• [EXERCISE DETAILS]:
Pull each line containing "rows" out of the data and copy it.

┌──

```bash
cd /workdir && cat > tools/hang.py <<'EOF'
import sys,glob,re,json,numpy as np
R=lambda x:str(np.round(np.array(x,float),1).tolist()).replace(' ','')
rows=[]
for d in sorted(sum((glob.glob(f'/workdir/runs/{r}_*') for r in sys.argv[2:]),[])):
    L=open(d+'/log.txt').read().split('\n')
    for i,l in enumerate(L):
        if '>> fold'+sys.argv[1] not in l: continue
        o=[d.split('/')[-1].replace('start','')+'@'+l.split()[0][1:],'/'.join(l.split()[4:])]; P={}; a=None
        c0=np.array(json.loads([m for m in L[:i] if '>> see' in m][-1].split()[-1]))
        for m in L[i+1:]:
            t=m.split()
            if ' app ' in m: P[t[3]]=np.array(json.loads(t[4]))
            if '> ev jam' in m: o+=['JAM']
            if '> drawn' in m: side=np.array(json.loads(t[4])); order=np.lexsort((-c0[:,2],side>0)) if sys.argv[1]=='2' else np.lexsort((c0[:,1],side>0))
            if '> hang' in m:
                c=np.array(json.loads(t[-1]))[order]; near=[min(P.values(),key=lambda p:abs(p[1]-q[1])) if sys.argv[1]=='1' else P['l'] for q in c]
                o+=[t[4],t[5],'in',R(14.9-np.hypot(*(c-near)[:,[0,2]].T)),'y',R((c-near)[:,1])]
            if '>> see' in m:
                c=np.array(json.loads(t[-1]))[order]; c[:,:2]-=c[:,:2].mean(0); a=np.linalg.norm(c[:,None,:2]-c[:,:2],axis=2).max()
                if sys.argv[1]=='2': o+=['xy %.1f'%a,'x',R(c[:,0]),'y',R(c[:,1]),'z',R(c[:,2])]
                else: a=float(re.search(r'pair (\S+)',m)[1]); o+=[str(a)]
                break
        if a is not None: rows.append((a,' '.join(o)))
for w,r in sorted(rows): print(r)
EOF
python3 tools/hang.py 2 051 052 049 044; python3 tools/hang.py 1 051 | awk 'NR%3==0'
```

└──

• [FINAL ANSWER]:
rows=[]
        if a is not None: rows.append((a,' '.join(o)))
for w,r in sorted(rows): print(r)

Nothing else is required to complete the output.